The crux of this methodological shift lies in the nuanced simulation of yarn parameters, a departure from the more generalized approach inherent in traditional woven fabric simulations. By delving into the intricate characteristics of yarn such as tensile strength, weave, and fiber content, researchers sought to capture the complexities that arise from the interlocking loops present in knitted fabrics. This granular analysis enables a more detailed and faithful representation of the dynamic interplay between yarn strands, uncovering subtleties in movement, tension, and deformation that are integral to the authentic behavior of knitted fabrics.

The essence of this approach lies not only in the simulation of individual yarn strands but also in the subsequent extrapolation of these micro-level behaviors to construct larger scale models. Singular loops may be easy to model for instance, but simulating thousands all interacting with each other is a much more computationally dense task which this paper achieved. The ability to reproduce intricate yarn behaviors over broader fabric surfaces holds immense promise in advancing the understanding of knitted fabrics’ dynamic response to external forces, contributing to a more nuanced comprehension of their mechanical properties.

As this research ushers in a new era of fabric simulation methodologies, the implications extend beyond the immediate confines of academia.
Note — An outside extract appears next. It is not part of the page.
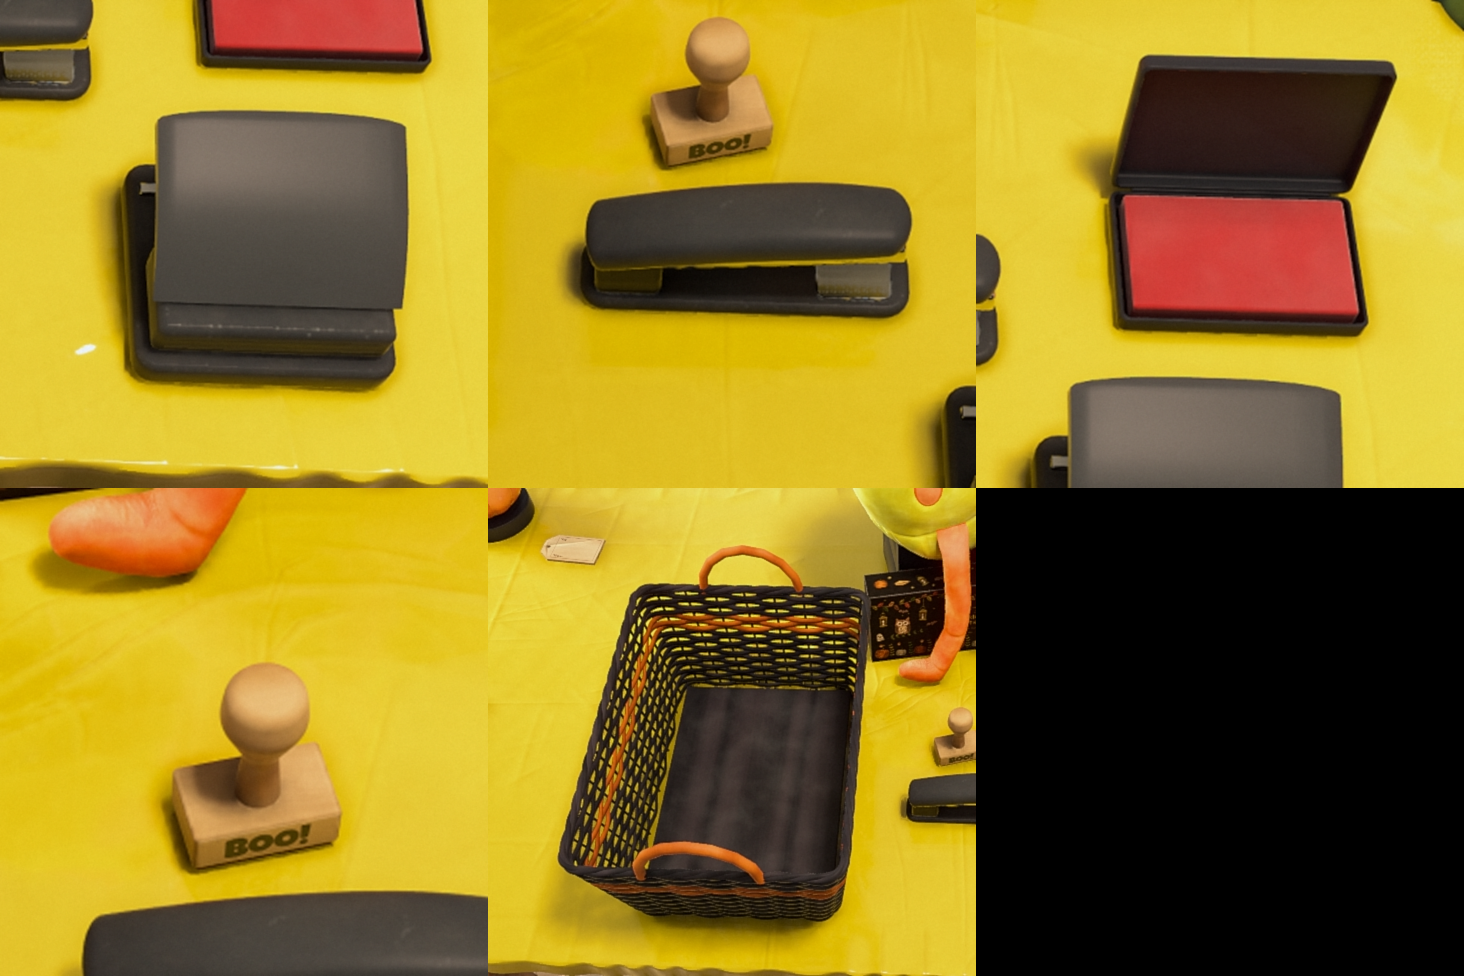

Industries reliant on accurate fabric representation, such as fashion, textiles, and materials science, stand to benefit significantly from these advancements in simulating fabrics before producing them or by modeling cuts of fabric before they are produced.. The potential for this novel approach to inform design processes, enhance manufacturing efficiency, and foster innovation across various sectors underscores the far-reaching impact of this paradigm change in fabric simulation.

Questions for Research

  1. What relationships exist between known parameters?
  2. Are there groupings outside of known parameters that better represent the data?
  3. Are there any parameters that overlap and could reduce redundancy?
  4. What sort of keywords are most often used in pattern descriptions?
  5. What ways are there to measure popularity of a specific pattern?
  6. How could a more tailored recommendation algorithm be built?
  7. Are some pattern types more popular than others?
  8. Could a machine learning process determine the kind of garment by the parameters?
  9. How could pattern data be best correlated with real world trends if at all?
  10. What parameters could be used to create a more succinct pattern browsing experience?